Plaintiff's First Amended Complaint does not state a claim for relief. The Court will grant Plaintiff an opportunity to amend his Fifth Amendment due process claim only. Noll v. Carlson, 809 F.2d 1446, 1448-49 (9th Cir. 1987). If Plaintiff opts to amend, he must demonstrate that the alleged acts resulted in a deprivation of his constitutional rights. Iqbal, 129 S.Ct. at 1948-49. Plaintiff must set forth "sufficient factual matter . . . to 'state a claim that is plausible on its face.'" Id. at 1949 (quoting Twombly, 550 U.S. at 555 (2007)).
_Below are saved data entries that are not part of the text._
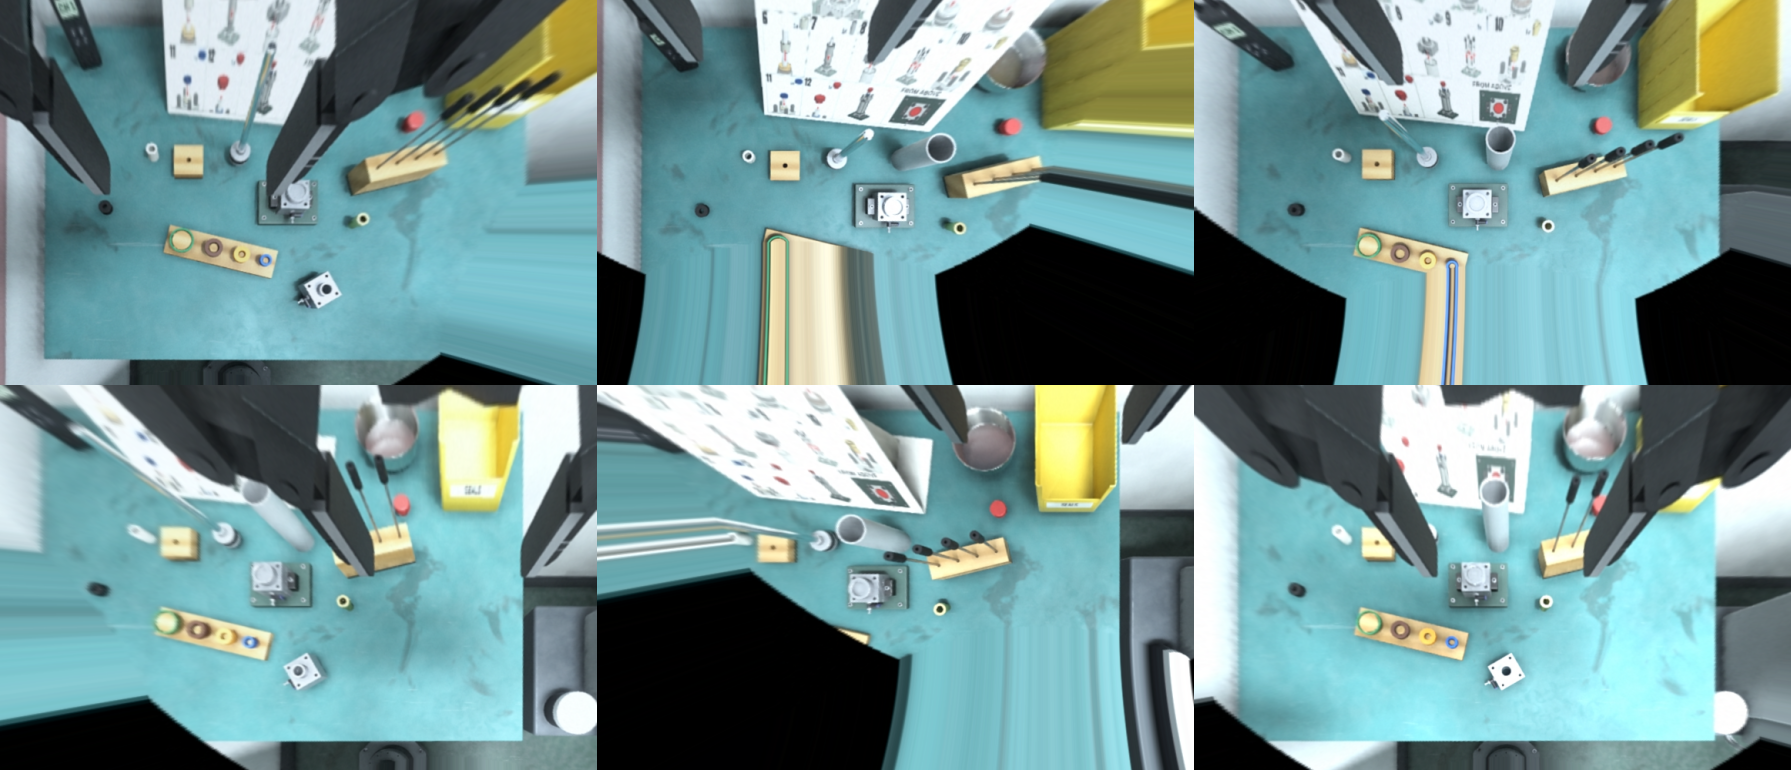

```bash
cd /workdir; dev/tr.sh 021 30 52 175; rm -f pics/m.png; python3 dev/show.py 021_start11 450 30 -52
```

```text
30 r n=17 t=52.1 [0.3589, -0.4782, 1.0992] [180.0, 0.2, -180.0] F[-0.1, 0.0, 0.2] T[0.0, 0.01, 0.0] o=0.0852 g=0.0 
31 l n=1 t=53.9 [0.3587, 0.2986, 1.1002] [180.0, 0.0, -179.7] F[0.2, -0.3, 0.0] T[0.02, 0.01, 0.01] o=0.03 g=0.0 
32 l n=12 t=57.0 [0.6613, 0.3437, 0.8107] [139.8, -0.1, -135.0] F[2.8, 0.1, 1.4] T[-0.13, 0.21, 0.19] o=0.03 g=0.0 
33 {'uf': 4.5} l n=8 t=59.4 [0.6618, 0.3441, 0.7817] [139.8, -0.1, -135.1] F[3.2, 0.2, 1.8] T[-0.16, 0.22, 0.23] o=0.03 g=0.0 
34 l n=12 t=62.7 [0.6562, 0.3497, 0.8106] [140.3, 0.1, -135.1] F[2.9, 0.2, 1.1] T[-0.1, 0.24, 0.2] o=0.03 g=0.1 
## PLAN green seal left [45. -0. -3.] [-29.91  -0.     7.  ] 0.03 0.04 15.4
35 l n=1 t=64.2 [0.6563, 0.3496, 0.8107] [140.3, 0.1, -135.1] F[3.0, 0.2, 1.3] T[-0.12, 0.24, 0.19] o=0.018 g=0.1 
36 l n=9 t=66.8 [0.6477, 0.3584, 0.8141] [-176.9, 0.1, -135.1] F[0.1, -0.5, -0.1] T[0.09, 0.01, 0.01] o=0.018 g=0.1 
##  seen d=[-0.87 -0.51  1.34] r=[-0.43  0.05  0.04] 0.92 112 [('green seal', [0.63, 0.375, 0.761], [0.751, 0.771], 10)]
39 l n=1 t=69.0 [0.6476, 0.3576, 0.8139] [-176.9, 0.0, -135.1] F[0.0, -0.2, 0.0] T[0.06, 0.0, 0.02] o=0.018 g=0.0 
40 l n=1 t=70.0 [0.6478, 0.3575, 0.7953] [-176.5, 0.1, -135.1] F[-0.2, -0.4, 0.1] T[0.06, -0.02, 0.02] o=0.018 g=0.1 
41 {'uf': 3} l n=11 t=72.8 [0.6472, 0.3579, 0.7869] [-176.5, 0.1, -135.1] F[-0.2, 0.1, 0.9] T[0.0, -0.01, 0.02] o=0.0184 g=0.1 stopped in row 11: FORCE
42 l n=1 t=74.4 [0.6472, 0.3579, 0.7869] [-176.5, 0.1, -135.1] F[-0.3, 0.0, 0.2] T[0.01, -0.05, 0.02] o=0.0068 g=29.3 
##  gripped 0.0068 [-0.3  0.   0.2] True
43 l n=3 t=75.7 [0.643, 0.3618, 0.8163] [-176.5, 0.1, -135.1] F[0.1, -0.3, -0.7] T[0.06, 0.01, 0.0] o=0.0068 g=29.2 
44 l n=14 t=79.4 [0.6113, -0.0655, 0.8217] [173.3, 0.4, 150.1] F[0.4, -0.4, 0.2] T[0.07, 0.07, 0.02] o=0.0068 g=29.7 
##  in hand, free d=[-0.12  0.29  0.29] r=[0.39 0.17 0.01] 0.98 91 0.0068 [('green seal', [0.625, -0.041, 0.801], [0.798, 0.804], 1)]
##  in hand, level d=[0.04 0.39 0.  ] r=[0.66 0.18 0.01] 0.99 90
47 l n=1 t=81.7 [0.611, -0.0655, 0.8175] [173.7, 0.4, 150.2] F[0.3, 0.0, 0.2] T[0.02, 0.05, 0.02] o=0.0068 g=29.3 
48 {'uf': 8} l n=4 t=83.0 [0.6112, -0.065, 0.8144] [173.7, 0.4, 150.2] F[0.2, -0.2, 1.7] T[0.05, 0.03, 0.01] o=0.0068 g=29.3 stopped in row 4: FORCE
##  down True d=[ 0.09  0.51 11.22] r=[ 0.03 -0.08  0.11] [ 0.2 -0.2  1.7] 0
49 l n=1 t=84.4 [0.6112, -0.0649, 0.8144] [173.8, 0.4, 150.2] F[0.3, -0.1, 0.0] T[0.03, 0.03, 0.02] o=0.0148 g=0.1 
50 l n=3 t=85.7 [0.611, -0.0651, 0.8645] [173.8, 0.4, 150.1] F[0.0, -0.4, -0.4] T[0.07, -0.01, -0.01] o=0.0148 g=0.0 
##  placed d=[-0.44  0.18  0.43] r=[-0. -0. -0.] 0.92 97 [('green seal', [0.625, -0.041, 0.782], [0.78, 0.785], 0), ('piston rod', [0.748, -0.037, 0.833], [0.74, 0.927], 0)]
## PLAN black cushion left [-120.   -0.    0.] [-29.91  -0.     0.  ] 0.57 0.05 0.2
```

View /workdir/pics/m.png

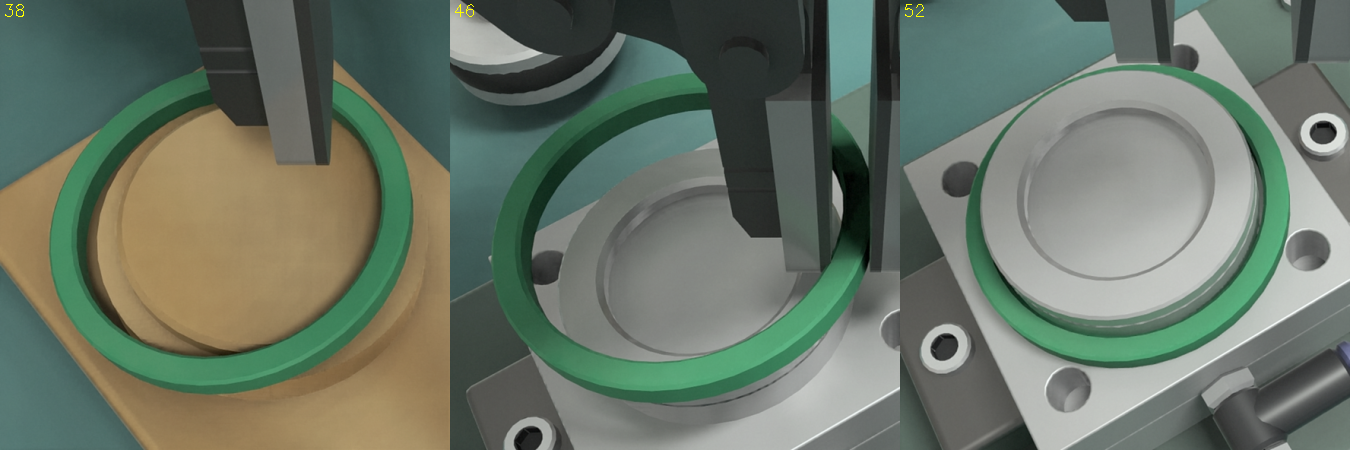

Plaintiff must also demonstrate that each named Defendant personally participated in a deprivation of his rights. Jones v. Williams, 297 F.3d 930, 934 (9th Cir. 2002).

Plaintiff should note that although he has been given the opportunity to amend, it is not for the purposes of adding new claims. George v. Smith, 507 F.3d 605, 607 (7th Cir. 2007). Plaintiff should carefully read this Screening Order and focus his efforts on curing the deficiencies set forth above.

Finally, Plaintiff is advised that Local Rule 220 requires that an amended complaint be complete in itself without reference to any prior pleading. As a general rule, an amended complaint supersedes the original complaint. See Loux v. Rhay, 375 F.2d 55, 57 (9th Cir. 1967). Once an amended complaint is filed, the original complaint no longer serves any function in the case. Therefore, in an amended complaint, as in an original complaint, each claim and the involvement of each defendant must be sufficiently alleged. The amended complaint should be clearly and boldly titled "Second Amended Complaint," refer to the appropriate case number, and be an original signed under penalty of perjury. Plaintiff's amended complaint should be brief. Fed. R. Civ. P. 8(a). Although accepted as true, the "[f]actual allegations must be [sufficient] to raise a right to relief above the speculative level . . . ." Twombly, 550 U.S. at 555 (citations omitted).

Accordingly, it is HEREBY ORDERED that:

1. The Clerk's Office shall send Plaintiff (1) the form complaint for use in a Bivens civil rights action and (2) a copy of his First Amended Complaint, filed June 10, 2010;

2. Plaintiff's First Amended Complaint is dismissed for failure to state a claim upon which relief may be granted;

3. Plaintiff shall file an amended complaint within thirty (30) days; and 4. If Plaintiff fails to file an amended complaint in compliance with this order, this action will be dismissed, with prejudice, for failure to state a claim and failure to comply with a court order.